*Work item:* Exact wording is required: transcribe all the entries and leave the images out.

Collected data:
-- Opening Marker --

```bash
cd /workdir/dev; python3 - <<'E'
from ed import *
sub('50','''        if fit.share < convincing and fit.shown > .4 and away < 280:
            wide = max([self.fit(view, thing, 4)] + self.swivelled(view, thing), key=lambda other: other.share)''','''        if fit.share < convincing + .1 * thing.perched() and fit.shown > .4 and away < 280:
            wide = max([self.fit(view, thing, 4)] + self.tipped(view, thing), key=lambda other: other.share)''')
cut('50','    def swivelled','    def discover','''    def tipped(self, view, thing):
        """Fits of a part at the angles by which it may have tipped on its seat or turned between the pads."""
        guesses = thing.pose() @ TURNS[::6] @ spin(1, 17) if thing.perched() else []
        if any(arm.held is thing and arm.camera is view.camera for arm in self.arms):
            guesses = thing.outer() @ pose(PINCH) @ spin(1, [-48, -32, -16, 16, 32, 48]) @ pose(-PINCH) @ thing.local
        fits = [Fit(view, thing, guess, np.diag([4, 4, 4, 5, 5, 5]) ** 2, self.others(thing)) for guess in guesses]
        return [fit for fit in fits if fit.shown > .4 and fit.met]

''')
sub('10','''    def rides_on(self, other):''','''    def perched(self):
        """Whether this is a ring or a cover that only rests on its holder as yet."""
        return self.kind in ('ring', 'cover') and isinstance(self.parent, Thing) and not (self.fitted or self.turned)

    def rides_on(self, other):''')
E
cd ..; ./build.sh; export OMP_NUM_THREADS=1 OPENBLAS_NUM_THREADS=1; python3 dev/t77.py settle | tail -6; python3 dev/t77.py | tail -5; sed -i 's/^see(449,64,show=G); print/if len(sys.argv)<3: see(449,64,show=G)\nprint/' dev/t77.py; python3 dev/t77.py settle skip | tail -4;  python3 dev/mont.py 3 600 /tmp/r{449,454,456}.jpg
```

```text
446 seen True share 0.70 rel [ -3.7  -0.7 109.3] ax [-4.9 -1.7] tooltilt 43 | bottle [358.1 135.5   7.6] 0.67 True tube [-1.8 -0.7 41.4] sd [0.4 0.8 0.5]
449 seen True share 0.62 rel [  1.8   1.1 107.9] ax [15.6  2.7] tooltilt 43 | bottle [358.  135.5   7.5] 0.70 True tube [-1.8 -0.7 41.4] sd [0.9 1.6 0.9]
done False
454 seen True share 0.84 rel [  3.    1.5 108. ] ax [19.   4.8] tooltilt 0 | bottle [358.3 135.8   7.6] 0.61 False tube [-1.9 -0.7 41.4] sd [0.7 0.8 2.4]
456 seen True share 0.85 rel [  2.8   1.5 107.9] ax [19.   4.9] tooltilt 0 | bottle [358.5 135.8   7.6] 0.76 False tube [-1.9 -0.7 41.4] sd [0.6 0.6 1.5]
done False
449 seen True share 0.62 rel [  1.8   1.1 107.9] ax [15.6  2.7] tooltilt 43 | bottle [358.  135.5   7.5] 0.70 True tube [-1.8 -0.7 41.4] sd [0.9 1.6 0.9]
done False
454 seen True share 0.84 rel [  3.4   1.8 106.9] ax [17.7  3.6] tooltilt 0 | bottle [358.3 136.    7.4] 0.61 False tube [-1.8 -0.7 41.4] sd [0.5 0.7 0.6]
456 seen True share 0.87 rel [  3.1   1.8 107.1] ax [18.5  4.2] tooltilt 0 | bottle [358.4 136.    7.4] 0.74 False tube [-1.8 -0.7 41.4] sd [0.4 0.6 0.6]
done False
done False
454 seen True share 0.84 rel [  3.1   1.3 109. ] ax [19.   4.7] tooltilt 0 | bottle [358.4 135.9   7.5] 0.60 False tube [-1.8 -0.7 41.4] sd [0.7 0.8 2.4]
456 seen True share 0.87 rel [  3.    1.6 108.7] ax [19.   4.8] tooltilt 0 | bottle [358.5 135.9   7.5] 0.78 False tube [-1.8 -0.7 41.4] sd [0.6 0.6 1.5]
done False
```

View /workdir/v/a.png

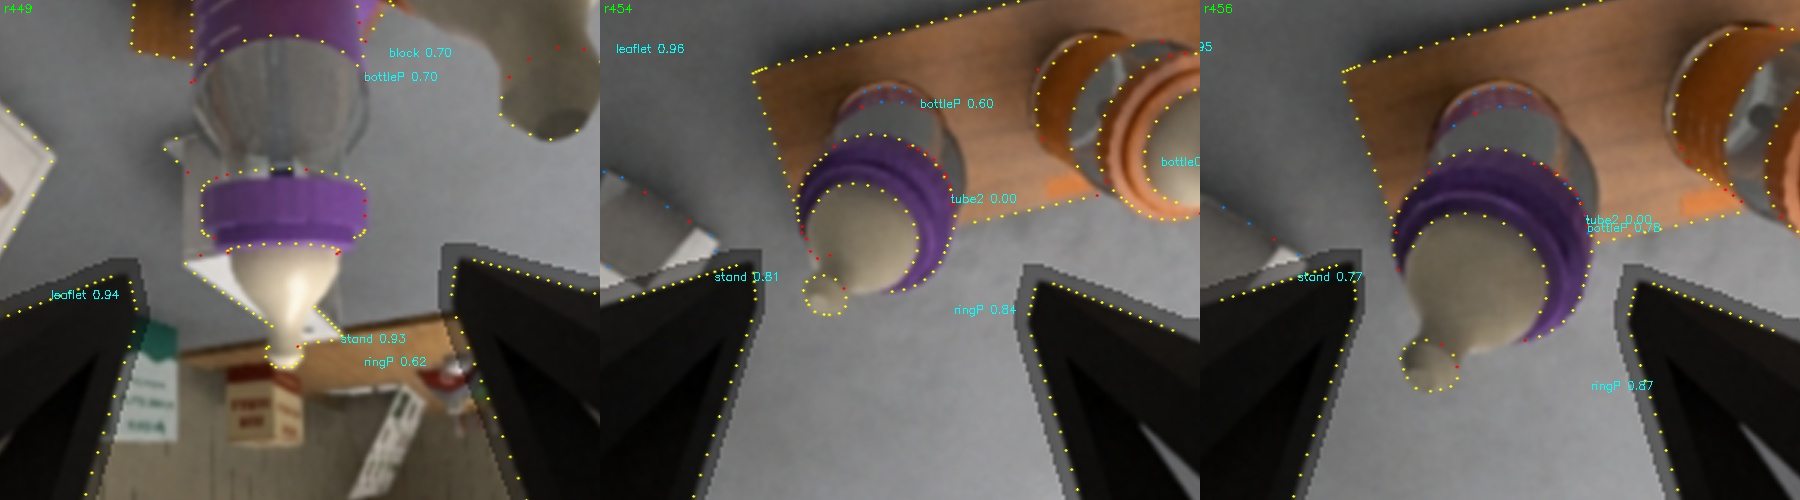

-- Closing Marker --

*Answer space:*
```bash
cd /workdir/dev; python3 - <<'E'
from ed import *
sub('50','''        if fit.share < convincing and fit.shown > .4 and away < 280:
            wide = max([self.fit(view, thing, 4)] + self.swivelled(view, thing), key=lambda other: other.share)''','''        if fit.share < convincing + .1 * thing.perched() and fit.shown > .4 and away < 280:
            wide = max([self.fit(view, thing, 4)] + self.tipped(view, thing), key=lambda other: other.share)''')
cut('50','    def swivelled','    def discover','''    def tipped(self, view, thing):
        """Fits of a part at the angles by which it may have tipped on its seat or turned between the pads."""
        guesses = thing.pose() @ TURNS[::6] @ spin(1, 17) if thing.perched() else []
        if any(arm.held is thing and arm.camera is view.camera for arm in self.arms):
            guesses = thing.outer() @ pose(PINCH) @ spin(1, [-48, -32, -16, 16, 32, 48]) @ pose(-PINCH) @ thing.local
        fits = [Fit(view, thing, guess, np.diag([4, 4, 4, 5, 5, 5]) ** 2, self.others(thing)) for guess in guesses]
        return [fit for fit in fits if fit.shown > .4 and fit.met]

''')
sub('10','''    def rides_on(self, other):''','''    def perched(self):
        """Whether this is a ring or a cover that only rests on its holder as yet."""
        return self.kind in ('ring', 'cover') and isinstance(self.parent, Thing) and not (self.fitted or self.turned)

    def rides_on(self, other):''')
E
cd ..; ./build.sh; export OMP_NUM_THREADS=1 OPENBLAS_NUM_THREADS=1; python3 dev/t77.py settle | tail -6; python3 dev/t77.py | tail -5; sed -i 's/^see(449,64,show=G); print/if len(sys.argv)<3: see(449,64,show=G)\nprint/' dev/t77.py; python3 dev/t77.py settle skip | tail -4;  python3 dev/mont.py 3 600 /tmp/r{449,454,456}.jpg
```

```text
446 seen True share 0.70 rel [ -3.7  -0.7 109.3] ax [-4.9 -1.7] tooltilt 43 | bottle [358.1 135.5   7.6] 0.67 True tube [-1.8 -0.7 41.4] sd [0.4 0.8 0.5]
449 seen True share 0.62 rel [  1.8   1.1 107.9] ax [15.6  2.7] tooltilt 43 | bottle [358.  135.5   7.5] 0.70 True tube [-1.8 -0.7 41.4] sd [0.9 1.6 0.9]
done False
454 seen True share 0.84 rel [  3.    1.5 108. ] ax [19.   4.8] tooltilt 0 | bottle [358.3 135.8   7.6] 0.61 False tube [-1.9 -0.7 41.4] sd [0.7 0.8 2.4]
456 seen True share 0.85 rel [  2.8   1.5 107.9] ax [19.   4.9] tooltilt 0 | bottle [358.5 135.8   7.6] 0.76 False tube [-1.9 -0.7 41.4] sd [0.6 0.6 1.5]
done False
449 seen True share 0.62 rel [  1.8   1.1 107.9] ax [15.6  2.7] tooltilt 43 | bottle [358.  135.5   7.5] 0.70 True tube [-1.8 -0.7 41.4] sd [0.9 1.6 0.9]
done False
454 seen True share 0.84 rel [  3.4   1.8 106.9] ax [17.7  3.6] tooltilt 0 | bottle [358.3 136.    7.4] 0.61 False tube [-1.8 -0.7 41.4] sd [0.5 0.7 0.6]
456 seen True share 0.87 rel [  3.1   1.8 107.1] ax [18.5  4.2] tooltilt 0 | bottle [358.4 136.    7.4] 0.74 False tube [-1.8 -0.7 41.4] sd [0.4 0.6 0.6]
done False
done False
454 seen True share 0.84 rel [  3.1   1.3 109. ] ax [19.   4.7] tooltilt 0 | bottle [358.4 135.9   7.5] 0.60 False tube [-1.8 -0.7 41.4] sd [0.7 0.8 2.4]
456 seen True share 0.87 rel [  3.    1.6 108.7] ax [19.   4.8] tooltilt 0 | bottle [358.5 135.9   7.5] 0.78 False tube [-1.8 -0.7 41.4] sd [0.6 0.6 1.5]
done False
```

View /workdir/v/a.png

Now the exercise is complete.